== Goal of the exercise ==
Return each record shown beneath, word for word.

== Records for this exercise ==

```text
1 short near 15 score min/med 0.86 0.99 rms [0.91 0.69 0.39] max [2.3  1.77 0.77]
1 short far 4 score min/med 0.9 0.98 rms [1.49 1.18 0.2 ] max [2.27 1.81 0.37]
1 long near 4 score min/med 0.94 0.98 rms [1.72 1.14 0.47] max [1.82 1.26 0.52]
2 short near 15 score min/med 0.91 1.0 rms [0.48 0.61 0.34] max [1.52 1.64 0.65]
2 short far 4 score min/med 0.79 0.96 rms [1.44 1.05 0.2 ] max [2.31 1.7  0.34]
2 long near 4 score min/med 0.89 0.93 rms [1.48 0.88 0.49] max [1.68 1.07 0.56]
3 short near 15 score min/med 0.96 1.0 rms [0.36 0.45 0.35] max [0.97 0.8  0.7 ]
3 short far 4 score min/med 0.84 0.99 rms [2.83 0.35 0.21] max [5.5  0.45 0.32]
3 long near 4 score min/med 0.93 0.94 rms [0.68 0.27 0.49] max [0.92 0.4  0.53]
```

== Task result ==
```text
1 short near 15 score min/med 0.86 0.99 rms [0.91 0.69 0.39] max [2.3  1.77 0.77]
1 short far 4 score min/med 0.9 0.98 rms [1.49 1.18 0.2 ] max [2.27 1.81 0.37]
1 long near 4 score min/med 0.94 0.98 rms [1.72 1.14 0.47] max [1.82 1.26 0.52]
2 short near 15 score min/med 0.91 1.0 rms [0.48 0.61 0.34] max [1.52 1.64 0.65]
2 short far 4 score min/med 0.79 0.96 rms [1.44 1.05 0.2 ] max [2.31 1.7  0.34]
2 long near 4 score min/med 0.89 0.93 rms [1.48 0.88 0.49] max [1.68 1.07 0.56]
3 short near 15 score min/med 0.96 1.0 rms [0.36 0.45 0.35] max [0.97 0.8  0.7 ]
3 short far 4 score min/med 0.84 0.99 rms [2.83 0.35 0.21] max [5.5  0.45 0.32]
3 long near 4 score min/med 0.93 0.94 rms [0.68 0.27 0.49] max [0.92 0.4  0.53]
```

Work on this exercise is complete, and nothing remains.